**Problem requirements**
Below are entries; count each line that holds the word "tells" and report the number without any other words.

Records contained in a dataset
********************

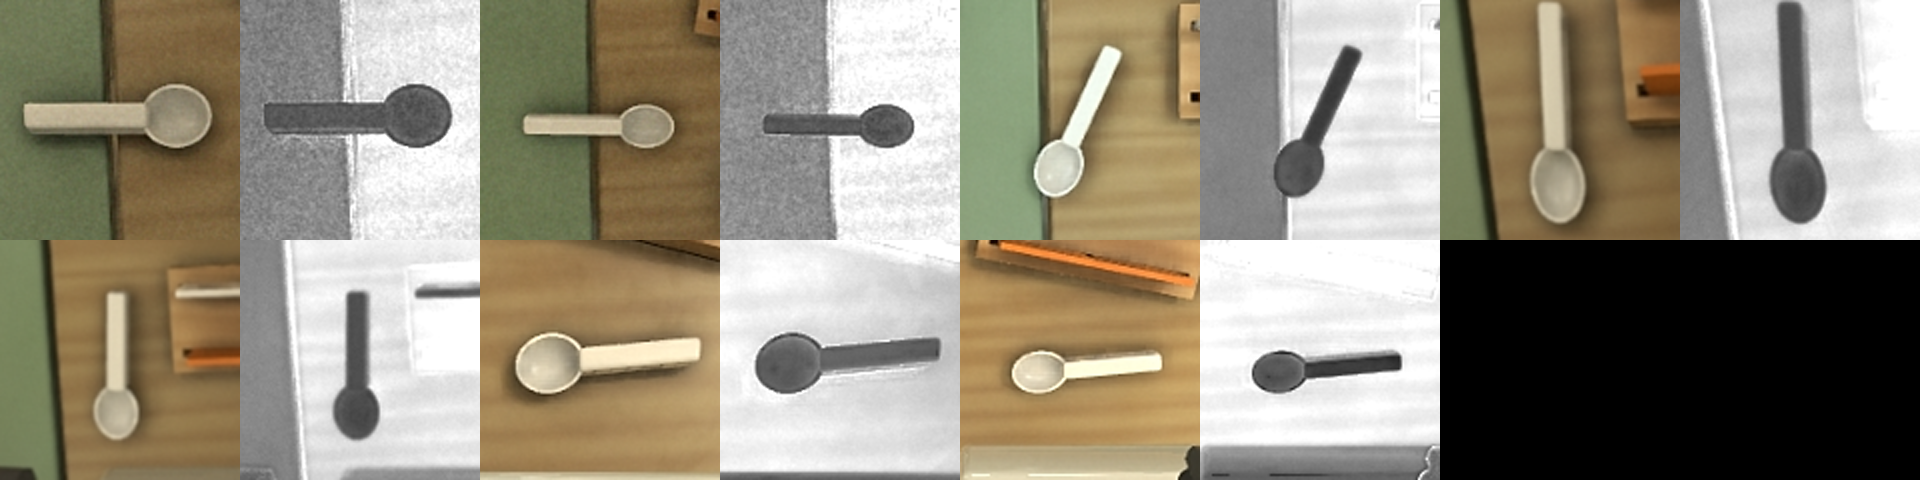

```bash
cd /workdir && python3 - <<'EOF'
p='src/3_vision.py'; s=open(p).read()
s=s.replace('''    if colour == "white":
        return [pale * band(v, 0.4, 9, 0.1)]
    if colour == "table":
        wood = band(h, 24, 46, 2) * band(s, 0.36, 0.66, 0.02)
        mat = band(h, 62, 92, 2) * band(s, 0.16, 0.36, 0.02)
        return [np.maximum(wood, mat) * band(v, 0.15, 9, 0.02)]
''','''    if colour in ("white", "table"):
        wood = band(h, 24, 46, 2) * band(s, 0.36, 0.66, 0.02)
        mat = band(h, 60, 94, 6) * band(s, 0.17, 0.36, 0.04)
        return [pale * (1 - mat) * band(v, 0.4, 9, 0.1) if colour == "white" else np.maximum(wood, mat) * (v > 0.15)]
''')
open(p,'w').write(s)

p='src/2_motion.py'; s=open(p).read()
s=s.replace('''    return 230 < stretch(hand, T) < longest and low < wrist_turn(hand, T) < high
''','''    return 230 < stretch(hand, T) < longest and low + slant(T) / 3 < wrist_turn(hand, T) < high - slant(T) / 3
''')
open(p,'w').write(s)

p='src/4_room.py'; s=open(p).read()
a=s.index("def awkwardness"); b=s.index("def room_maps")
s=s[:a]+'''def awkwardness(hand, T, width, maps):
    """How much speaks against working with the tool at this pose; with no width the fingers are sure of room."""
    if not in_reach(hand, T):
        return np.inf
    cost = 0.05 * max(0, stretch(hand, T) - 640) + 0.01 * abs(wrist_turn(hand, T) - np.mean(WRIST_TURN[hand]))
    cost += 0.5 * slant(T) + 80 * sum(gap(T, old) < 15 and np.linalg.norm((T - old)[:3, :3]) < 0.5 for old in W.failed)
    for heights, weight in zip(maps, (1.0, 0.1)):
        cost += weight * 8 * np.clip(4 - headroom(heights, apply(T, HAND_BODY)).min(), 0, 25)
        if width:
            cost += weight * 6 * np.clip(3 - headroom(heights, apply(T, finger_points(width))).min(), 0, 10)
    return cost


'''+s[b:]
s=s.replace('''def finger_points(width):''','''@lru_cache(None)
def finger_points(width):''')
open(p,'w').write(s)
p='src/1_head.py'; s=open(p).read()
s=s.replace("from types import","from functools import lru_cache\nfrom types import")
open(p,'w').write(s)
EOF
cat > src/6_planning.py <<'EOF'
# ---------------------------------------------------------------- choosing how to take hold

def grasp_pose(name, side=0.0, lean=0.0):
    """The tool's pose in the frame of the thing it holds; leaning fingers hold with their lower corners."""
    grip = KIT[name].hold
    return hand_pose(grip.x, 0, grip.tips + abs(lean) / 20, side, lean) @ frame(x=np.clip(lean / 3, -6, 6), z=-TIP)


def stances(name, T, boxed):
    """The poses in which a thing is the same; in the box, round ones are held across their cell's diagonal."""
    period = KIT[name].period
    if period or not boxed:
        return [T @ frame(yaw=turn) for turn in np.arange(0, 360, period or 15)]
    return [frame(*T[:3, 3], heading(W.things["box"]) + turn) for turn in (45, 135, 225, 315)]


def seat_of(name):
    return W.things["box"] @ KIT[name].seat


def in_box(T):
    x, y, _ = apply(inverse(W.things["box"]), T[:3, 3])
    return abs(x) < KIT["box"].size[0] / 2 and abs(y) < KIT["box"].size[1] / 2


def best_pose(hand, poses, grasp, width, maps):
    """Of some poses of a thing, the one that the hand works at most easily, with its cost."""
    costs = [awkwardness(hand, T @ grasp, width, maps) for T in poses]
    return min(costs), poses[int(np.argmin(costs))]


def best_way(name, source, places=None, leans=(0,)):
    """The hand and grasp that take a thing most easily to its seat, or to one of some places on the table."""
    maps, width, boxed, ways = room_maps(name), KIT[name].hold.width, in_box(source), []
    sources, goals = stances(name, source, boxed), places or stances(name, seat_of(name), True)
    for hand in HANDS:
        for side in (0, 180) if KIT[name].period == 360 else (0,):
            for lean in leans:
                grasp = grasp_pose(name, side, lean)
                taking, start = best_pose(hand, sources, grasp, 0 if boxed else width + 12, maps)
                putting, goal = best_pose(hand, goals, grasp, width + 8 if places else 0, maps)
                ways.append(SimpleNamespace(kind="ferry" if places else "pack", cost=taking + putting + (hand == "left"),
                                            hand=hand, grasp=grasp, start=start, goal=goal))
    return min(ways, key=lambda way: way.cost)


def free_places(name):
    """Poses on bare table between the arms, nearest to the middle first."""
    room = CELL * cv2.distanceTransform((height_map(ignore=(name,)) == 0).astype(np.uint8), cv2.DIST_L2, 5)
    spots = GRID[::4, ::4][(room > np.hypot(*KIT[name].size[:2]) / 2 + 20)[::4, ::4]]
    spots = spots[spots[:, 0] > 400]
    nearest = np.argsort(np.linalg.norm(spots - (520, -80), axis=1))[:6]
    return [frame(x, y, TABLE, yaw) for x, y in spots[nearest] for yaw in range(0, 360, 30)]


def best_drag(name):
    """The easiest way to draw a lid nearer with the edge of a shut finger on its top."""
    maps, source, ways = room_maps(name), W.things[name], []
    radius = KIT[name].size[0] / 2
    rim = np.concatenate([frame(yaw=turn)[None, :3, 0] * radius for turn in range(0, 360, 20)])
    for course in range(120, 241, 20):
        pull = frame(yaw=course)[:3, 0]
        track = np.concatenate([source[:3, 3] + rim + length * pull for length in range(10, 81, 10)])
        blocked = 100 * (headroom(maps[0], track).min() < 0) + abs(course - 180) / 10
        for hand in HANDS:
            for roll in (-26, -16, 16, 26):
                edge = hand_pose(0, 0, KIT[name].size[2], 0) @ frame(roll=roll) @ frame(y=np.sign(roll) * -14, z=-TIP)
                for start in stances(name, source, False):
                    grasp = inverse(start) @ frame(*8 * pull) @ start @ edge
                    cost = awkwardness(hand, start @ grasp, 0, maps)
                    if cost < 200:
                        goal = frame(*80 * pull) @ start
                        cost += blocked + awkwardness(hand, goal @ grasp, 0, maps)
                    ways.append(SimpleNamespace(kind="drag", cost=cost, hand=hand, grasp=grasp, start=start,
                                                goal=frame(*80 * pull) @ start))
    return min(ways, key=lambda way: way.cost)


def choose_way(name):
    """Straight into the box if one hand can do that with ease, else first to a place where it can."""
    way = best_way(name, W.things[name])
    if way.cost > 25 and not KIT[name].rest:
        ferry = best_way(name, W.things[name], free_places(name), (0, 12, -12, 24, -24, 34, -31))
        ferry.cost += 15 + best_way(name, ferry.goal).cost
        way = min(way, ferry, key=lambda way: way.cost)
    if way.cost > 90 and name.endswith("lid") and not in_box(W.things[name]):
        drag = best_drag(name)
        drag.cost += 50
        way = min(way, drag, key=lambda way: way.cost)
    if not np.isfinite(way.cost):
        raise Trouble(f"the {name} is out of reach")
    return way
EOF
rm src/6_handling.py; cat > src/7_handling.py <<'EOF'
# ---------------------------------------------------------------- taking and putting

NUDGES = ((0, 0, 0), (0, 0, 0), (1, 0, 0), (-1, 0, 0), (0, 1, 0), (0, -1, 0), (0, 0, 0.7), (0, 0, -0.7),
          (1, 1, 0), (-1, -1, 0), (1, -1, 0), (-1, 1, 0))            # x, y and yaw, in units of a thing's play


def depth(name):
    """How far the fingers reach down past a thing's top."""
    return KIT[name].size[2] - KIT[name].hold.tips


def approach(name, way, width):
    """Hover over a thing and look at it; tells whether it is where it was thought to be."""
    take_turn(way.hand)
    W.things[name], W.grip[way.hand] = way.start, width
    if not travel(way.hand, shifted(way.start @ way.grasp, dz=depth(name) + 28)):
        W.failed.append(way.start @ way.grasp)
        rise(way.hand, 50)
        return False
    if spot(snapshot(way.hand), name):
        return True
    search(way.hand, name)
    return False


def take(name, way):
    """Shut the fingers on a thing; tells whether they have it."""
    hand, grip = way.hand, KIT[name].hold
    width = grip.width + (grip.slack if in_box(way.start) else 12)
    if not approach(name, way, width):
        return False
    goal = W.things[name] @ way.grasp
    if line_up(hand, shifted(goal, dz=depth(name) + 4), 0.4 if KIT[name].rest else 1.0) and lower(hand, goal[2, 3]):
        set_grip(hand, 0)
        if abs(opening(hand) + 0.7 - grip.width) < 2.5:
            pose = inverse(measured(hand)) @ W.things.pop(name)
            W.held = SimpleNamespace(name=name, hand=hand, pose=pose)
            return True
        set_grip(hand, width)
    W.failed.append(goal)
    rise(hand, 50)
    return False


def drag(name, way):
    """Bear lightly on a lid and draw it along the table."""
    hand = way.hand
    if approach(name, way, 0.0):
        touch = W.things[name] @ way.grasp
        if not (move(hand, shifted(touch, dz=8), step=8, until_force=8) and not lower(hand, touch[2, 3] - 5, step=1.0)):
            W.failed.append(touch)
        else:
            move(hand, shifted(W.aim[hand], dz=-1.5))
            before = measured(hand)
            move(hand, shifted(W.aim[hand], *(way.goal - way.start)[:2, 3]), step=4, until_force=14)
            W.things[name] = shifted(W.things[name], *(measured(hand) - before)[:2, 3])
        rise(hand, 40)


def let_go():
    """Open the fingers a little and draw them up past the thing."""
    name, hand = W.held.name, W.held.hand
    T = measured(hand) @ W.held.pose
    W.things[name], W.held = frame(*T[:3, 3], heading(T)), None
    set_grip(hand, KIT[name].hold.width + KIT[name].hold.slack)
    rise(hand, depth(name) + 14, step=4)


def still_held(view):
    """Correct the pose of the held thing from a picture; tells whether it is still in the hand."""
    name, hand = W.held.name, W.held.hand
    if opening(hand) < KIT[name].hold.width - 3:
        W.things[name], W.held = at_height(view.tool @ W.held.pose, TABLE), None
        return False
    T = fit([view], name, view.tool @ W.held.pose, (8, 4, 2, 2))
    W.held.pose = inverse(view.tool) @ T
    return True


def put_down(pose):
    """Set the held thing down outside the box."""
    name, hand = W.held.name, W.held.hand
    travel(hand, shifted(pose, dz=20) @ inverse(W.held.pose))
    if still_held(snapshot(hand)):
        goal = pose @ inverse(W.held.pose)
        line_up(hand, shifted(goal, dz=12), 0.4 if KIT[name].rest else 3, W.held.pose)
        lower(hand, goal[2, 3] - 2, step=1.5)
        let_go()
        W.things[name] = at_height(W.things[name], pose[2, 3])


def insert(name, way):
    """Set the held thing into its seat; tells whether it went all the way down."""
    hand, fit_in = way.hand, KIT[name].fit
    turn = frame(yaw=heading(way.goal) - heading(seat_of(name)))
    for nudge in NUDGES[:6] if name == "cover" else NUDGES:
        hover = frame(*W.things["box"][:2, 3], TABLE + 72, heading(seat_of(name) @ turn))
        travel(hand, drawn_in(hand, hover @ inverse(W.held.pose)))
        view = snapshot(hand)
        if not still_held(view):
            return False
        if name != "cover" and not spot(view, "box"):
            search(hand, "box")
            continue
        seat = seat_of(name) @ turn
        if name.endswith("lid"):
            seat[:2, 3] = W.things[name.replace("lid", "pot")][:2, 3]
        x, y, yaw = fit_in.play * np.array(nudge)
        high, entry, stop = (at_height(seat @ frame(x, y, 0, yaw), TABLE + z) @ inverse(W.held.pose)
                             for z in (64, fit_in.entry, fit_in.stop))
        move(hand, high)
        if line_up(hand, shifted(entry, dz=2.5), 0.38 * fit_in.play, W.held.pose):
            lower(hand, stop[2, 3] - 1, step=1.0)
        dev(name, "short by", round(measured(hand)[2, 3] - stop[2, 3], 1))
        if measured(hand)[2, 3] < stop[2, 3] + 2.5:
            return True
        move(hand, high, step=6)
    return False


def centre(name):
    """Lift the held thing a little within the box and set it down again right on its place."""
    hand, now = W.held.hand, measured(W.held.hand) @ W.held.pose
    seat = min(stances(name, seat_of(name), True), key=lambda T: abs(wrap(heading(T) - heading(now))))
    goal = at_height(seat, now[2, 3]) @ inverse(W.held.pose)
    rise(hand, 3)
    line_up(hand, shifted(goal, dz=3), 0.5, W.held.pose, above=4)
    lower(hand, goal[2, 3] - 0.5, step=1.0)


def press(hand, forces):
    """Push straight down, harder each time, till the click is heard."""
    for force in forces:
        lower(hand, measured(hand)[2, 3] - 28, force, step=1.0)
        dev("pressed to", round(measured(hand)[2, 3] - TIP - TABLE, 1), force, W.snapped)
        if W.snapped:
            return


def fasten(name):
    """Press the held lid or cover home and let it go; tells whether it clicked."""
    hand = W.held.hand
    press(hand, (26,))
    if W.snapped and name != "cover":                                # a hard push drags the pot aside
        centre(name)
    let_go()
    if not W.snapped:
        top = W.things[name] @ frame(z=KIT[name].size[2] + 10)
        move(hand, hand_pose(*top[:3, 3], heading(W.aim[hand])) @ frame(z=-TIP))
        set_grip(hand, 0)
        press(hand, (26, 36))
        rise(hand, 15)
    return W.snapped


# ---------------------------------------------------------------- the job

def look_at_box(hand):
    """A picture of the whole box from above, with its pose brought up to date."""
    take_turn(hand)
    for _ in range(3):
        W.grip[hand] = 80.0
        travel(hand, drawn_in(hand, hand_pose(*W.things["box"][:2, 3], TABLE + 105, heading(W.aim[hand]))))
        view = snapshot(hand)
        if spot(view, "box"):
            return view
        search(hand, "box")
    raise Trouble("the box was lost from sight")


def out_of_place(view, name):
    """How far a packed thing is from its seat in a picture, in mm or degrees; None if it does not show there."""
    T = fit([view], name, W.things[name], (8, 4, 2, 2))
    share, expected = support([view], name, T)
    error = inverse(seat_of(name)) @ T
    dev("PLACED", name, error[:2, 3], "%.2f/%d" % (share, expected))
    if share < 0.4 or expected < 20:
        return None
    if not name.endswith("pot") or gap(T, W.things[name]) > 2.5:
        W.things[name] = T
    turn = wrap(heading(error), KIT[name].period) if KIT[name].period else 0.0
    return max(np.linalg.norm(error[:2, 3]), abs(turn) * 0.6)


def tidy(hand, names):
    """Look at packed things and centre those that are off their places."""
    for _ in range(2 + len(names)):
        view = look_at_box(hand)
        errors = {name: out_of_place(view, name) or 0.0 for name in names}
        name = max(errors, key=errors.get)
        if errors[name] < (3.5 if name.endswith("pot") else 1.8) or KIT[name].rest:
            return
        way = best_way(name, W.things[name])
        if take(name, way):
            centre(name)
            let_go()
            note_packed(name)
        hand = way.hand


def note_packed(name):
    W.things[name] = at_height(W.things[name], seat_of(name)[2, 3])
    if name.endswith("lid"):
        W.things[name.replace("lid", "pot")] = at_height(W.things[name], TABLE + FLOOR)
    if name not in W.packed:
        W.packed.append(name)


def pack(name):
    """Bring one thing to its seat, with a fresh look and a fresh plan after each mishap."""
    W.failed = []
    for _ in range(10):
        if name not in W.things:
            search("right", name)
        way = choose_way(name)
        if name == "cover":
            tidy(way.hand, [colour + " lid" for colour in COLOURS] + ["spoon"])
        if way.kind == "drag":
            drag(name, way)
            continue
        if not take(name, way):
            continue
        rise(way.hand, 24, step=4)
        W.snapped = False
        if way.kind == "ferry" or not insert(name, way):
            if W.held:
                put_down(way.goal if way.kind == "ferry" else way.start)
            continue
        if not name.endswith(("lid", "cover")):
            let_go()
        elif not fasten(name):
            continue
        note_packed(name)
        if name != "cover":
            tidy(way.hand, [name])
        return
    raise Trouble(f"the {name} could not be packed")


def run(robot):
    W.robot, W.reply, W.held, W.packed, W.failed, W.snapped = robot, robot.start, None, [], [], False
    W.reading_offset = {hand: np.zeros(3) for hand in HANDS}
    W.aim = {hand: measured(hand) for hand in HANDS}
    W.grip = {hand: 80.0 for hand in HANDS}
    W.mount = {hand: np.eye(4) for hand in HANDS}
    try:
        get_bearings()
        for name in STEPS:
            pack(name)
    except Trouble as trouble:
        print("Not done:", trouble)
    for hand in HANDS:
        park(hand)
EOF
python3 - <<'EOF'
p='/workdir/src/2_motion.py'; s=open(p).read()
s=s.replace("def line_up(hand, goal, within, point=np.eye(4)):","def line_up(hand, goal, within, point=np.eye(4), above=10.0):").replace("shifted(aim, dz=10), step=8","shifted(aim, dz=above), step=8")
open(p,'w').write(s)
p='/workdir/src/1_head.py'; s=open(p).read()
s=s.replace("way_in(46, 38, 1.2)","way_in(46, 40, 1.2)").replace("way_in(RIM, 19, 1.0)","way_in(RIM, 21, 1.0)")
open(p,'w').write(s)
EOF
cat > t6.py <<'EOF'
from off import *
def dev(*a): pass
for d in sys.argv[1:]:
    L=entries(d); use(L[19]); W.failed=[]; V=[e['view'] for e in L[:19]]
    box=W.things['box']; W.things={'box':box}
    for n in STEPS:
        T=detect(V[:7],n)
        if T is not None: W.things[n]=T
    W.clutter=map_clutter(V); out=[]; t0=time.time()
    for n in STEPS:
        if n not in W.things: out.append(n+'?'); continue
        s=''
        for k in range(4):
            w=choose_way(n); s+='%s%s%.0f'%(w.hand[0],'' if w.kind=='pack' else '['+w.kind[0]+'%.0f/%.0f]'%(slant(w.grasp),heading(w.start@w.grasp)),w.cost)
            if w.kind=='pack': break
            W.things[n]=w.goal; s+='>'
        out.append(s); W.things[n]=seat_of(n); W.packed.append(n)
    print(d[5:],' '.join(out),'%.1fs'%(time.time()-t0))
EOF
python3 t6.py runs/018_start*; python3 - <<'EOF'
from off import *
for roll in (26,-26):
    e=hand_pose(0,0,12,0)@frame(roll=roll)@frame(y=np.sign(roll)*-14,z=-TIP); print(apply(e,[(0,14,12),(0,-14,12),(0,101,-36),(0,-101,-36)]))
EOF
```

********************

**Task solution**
5